Si le paiement par carte de crédit reste dominant sur Internet, de nombreux autres modes de paiements, décrits en détail dans ce dossier, peuvent être employés lors de transactions de commerce électronique. Il est d'ailleurs recommandé d'en proposer plusieurs.

Il n’existe pas de mode de paiement pouvant convenir idéalement à tous les sites de commerce électronique.

Compte tenu des avantages et inconvénients de chaque système, le choix des solutions techniques à mettre en place doit tenir compte surtout :

  • du profil et de l'origine de la clientèle visée : Si la clientèle ciblée est jeune, il est recommandé de proposer d’autres moyens de paiement que la carte de crédit. Si elle est plutôt technophile, des paiements du type Paypal peuvent être envisagés. Par contre, si elle ne l’est pas, il est opportun de proposer une solution « off-line » par virement ou à la livraison. Si la clientèle est majoritairement nationale, proposer les cartes de débit et les communications surfacturées. Si par contre elle est internationale, les paiements par cartes de crédit et via Paypal devraient plutôt être proposés.
  • de la notoriété du cybercommerçant auprès de la clientèle et de sa stratégie: s’agit-il juste dans un premier temps de tester la propension de la clientèle existante à commander en ligne ? D’une décision stratégique de migrer à terme vers une activité majoritairement en ligne ? Ou le lancement d’une nouvelle activité ? Pour rassurer le client, il est opportun de proposer plusieurs moyens de paiement, dont des méthodes classiques telles que le paiement en liquide à la livraison.
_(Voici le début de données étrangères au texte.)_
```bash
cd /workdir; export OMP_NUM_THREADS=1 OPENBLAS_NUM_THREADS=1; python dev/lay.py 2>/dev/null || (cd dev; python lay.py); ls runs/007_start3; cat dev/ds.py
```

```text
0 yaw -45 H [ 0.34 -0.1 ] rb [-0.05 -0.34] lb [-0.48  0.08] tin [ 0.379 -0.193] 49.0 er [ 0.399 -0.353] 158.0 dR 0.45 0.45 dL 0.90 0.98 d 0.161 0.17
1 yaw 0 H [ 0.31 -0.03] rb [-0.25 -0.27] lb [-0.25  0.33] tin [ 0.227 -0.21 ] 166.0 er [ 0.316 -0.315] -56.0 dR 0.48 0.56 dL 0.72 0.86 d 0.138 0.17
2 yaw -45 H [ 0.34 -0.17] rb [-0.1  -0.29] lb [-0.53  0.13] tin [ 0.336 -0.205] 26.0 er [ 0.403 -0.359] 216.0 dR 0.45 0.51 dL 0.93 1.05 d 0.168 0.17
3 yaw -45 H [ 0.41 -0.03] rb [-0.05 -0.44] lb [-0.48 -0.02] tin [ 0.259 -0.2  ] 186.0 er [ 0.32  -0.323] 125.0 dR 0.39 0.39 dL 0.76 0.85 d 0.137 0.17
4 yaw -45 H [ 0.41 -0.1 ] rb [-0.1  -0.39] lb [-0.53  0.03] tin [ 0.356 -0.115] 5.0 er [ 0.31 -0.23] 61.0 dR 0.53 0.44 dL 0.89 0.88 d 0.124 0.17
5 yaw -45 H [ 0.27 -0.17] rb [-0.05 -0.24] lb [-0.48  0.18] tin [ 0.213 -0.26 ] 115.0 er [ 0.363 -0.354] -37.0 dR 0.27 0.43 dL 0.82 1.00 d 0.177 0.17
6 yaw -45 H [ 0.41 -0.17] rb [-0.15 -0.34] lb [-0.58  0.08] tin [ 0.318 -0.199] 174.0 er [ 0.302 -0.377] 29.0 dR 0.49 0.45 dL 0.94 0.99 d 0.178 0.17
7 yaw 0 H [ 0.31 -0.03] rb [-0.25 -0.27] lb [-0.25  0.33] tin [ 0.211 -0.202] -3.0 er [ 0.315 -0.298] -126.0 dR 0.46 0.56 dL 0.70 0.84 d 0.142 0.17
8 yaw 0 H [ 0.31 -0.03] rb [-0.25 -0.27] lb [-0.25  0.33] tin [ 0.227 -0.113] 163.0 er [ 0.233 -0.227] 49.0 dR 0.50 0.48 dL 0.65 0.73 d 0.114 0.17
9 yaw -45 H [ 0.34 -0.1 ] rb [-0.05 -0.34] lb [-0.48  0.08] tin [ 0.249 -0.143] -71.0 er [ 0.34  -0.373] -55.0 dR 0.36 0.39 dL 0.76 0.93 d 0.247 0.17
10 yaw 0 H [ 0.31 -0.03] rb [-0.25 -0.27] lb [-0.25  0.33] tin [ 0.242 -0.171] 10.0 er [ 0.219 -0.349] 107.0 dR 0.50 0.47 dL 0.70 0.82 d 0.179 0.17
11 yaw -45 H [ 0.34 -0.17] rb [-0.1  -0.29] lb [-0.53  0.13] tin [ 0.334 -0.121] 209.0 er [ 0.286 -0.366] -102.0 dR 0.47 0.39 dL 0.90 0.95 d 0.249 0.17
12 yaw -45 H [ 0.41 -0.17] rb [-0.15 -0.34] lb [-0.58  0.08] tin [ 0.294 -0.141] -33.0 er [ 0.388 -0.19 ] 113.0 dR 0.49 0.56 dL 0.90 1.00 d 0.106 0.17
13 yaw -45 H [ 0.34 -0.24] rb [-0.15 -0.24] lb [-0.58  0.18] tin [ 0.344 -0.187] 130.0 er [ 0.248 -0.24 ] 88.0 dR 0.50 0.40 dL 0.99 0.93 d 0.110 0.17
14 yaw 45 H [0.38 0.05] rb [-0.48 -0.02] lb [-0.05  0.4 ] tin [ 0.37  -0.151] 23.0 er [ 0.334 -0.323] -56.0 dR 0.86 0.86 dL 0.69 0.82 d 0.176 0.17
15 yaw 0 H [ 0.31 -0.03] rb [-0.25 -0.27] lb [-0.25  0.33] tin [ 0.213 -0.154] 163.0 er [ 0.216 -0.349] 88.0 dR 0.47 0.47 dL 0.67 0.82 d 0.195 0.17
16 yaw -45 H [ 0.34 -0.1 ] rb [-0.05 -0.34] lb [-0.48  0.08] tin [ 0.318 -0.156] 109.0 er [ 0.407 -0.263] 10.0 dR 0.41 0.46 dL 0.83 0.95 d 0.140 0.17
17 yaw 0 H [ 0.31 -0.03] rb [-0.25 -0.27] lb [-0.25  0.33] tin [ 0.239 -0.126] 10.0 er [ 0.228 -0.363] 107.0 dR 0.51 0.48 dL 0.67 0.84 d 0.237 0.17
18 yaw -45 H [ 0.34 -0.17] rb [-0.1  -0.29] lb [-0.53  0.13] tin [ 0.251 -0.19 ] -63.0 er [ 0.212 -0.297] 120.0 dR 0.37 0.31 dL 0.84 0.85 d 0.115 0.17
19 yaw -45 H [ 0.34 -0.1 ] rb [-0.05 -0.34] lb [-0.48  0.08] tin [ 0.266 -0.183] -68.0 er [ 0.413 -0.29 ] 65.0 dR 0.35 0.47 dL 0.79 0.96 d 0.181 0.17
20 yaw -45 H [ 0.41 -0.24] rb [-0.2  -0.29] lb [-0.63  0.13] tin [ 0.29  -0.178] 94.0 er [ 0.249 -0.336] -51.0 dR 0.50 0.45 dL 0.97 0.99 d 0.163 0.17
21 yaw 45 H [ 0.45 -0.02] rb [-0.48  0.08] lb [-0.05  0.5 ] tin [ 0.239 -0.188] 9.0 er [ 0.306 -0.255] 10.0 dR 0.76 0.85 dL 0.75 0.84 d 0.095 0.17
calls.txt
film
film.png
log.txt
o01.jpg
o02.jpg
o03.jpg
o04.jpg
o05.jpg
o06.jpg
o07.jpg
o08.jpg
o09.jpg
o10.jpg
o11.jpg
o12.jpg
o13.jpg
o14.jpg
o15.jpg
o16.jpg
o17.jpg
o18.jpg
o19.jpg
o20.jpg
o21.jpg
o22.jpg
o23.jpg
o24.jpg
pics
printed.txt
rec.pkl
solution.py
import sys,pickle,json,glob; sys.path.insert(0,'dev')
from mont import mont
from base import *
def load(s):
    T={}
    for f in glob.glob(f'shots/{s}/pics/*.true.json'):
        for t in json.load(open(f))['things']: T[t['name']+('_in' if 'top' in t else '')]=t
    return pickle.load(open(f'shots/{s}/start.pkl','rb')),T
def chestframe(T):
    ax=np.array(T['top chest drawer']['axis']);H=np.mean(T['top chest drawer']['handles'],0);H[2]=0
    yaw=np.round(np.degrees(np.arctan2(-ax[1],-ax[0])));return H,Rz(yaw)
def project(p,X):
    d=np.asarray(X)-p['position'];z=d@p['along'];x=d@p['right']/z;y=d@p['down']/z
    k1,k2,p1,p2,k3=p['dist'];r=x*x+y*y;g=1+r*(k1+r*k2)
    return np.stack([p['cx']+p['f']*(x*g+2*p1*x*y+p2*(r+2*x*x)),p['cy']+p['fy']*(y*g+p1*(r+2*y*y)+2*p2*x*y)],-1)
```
Par contre, il est concevable de tester l’e-commerce à l’international en se contentant juste de PayPal dans un premier temps.
  • du nombre de transactions estimé par mois (vente occasionnelle ou ventes journalières) et de l’évolution attendue à moyen terme. Si le volume est faible dans un premier temps, privilégier les systèmes avec des coûts d’installation et des abonnements faibles, tels que Paypal, plutôt que les paiements par carte de débit ou de crédit.
  • de la valeur minimale et moyenne du panier d’achat et de la marge relative que le cybercommerçant peut consacrer aux commissions de paiement. Si la marge est faible, exclure les communications surfacturées. Celles-ci conviennent par contre très bien pour les micro-paiements. Il en est de même pour les systèmes de paiement par e-mail. Pour des montants plus importants, les paiements par carte de débit engendrent les commissions proportionnellement les moins importantes.
  • des facilités d'intégration de la solution technique de paiement tant dans le site d'e-commerce que dans le back-office (l'outil de suivi des commandes, etc.). Il est important de réduire au strict minimum les encodages manuels. Il faut tenir compte du système de publication web utilisé. A moins de disposer de compétences pointues en interne, le recours aux services d’un P.S.P. est généralement incontournable. Ceux-ci proposent des kits « universels » à intégrer sur son site d’e-commerce, prévus techniquement pour accepter plusieurs solutions (ex : cartes de crédit + cartes de débit + PingPïng + Paypal multi-solutions). Ces solutions sont activées à la carte, en fonction du choix exprimé par le client. Les solutions « paiements par e-mail » sont les plus faciles à mettre en œuvre si le cybercommerçant souhaite rapidement vendre en ligne sans passer par un intermédiaire. De plus, comme le paiement par carte de crédit, ce système présente l’avantage de permettre au vendeur de rembourser aisément le client en cas de rétraction.
  • De la nature du produit ou service proposé. Suivre plus particulièrement les recommandations en matière de fraude publiées dans ce dossier si le produit est très convoité (ex : matériel électronique) ou dématérialisé (musique, logiciel,…). Les communications surfacturées conviennent surtout pour des produits au coût unitaire fixe et lorsque le client souhaite être servi immédiatement.

 

Ces quelques critères, ainsi qu’un petit coup d’œil sur les choix opérés par les éventuels concurrents déjà présents en ligne, permettront au cybercommerçant d’exclure des moyens de paiement parmi ceux présentés dans ce dossier et d’établir une short-list de moyens de paiement adéquats. Il en retiendra 2 ou 3 autant que possible, en fonction du coût final du service qu’il réussira à négocier avec les intermédiaires prestataires, mais aussi des facilités proposées qui peuvent engendrer des gains significatifs en temps de gestion (intégration avec la comptabilité, traitement des rétractions d’achat,…).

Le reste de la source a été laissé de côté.